Attending But Still Missing CES
Will I be “attending” CES this year? Yes, absolutely. Am I excited about it? Not like I normally would be. Yes, I will see familiar faces through my computer screen. I will learn about new products and technologies, and maybe even see demonstrations live online. Everything will be conveniently in one place. But it won’t be the same.
I will miss the fact that my feet won’t be aching from walking 25,000 steps per day across the different halls of the Las Vegas Convention Center, along the Las Vegas Strip, and within various hotels. I will miss that I won’t be consuming far too much alcohol, popping $20 into a slot machine on the way back to my room in hopes of getting three 777s, and meeting fellow journalists and industry members for after-work drinks.

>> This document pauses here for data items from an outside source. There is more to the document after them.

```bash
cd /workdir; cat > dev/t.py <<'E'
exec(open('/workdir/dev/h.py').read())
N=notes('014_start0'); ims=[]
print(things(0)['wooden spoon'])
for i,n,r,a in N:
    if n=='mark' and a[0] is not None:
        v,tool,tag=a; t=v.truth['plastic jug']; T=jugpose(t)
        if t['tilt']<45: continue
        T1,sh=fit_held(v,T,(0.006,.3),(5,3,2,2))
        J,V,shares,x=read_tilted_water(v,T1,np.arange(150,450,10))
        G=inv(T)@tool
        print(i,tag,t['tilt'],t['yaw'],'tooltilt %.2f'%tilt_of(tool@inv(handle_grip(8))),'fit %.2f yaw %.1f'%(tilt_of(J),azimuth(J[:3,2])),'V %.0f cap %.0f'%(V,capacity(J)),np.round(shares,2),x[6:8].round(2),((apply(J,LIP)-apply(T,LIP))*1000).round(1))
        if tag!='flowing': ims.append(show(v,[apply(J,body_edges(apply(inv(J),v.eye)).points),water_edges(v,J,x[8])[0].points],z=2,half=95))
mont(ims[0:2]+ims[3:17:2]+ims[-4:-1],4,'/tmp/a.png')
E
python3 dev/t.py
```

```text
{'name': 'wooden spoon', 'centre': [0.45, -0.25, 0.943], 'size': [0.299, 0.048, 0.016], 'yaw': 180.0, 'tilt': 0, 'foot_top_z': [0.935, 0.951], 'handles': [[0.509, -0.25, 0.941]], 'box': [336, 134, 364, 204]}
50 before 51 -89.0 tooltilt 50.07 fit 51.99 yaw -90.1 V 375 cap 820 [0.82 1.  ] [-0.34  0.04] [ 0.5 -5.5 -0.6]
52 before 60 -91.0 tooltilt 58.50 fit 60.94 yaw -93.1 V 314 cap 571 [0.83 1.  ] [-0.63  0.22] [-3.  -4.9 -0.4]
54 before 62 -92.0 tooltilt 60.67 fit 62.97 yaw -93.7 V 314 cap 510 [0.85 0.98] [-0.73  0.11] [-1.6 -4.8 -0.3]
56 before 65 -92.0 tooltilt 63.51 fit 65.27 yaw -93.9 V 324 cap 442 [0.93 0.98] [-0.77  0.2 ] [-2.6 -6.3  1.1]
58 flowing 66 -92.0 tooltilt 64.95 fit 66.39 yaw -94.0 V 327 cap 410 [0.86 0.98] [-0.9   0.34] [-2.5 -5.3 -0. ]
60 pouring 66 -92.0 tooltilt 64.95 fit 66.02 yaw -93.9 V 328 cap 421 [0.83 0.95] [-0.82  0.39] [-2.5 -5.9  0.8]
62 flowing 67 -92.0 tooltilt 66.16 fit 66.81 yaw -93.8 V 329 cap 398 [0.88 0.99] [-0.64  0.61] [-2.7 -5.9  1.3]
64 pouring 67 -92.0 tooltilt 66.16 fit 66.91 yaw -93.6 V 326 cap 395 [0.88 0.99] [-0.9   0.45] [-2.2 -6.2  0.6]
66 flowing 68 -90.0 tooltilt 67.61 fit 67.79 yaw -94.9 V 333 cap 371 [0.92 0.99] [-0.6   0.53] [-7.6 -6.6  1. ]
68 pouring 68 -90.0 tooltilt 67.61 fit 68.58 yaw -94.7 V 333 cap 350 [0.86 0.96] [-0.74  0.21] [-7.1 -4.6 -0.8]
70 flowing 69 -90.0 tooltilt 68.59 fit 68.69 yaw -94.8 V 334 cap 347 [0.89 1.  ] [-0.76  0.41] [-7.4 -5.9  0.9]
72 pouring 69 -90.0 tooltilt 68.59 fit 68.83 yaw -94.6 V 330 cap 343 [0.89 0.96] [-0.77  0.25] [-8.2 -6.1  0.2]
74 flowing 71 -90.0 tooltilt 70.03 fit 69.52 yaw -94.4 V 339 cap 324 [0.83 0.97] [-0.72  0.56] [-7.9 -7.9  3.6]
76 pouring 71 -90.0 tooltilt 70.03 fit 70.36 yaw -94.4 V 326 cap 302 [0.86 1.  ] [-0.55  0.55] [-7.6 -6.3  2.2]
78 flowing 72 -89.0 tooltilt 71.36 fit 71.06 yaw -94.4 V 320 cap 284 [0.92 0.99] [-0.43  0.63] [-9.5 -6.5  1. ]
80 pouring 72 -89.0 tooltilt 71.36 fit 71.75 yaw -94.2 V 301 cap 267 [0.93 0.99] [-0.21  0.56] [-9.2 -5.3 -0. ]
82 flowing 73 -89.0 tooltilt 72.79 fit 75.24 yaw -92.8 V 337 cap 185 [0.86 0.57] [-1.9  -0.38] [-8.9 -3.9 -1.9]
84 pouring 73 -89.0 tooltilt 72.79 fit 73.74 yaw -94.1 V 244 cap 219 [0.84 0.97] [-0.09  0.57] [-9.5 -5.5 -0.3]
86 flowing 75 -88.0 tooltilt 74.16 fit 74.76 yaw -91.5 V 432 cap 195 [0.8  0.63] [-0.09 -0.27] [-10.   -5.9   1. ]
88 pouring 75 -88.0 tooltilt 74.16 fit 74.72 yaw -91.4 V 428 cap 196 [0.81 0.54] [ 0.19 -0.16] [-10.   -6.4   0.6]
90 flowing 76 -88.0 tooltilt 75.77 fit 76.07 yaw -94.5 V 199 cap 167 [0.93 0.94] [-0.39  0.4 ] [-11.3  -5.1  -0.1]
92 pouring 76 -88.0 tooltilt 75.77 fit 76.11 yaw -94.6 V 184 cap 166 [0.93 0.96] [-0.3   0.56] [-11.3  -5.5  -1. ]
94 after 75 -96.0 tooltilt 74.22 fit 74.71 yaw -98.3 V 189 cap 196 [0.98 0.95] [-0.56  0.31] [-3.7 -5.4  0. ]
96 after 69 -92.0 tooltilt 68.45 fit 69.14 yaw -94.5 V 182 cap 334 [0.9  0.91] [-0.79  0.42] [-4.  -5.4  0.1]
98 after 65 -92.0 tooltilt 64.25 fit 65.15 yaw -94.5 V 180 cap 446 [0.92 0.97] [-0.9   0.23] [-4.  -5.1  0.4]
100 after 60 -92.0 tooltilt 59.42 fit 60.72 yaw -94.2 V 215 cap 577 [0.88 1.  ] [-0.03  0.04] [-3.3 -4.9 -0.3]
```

I will miss not kicking my feet up at the end of the night in a stale-smelling hotel room and waiting impatiently in line for 15 minutes every morning for a coffee from Starbucks. I’d give anything to walk through a noisy, cigarette-smelling Las Vegas hotel at 1 a.m. in three-inch heels, exhausted and spent, but ready to do it all over again the next day.
Regardless of the format and the concessions that have to be made for 2021, CES will serve its purpose: to inform the industry about new and upcoming products and technologies and company roadmaps for the upcoming year, help start-ups find investors, foster deals between retailers, e-tailers, and manufacturers/distributors, generate tons of press, and get people excited for the future of technology. But chances are that if the original in-person show format returns for CES 2022 (fingers crossed), attendance will sky-rocket, complaints will be fewer and farther between, and hand sanitizer will be in abundance more than ever.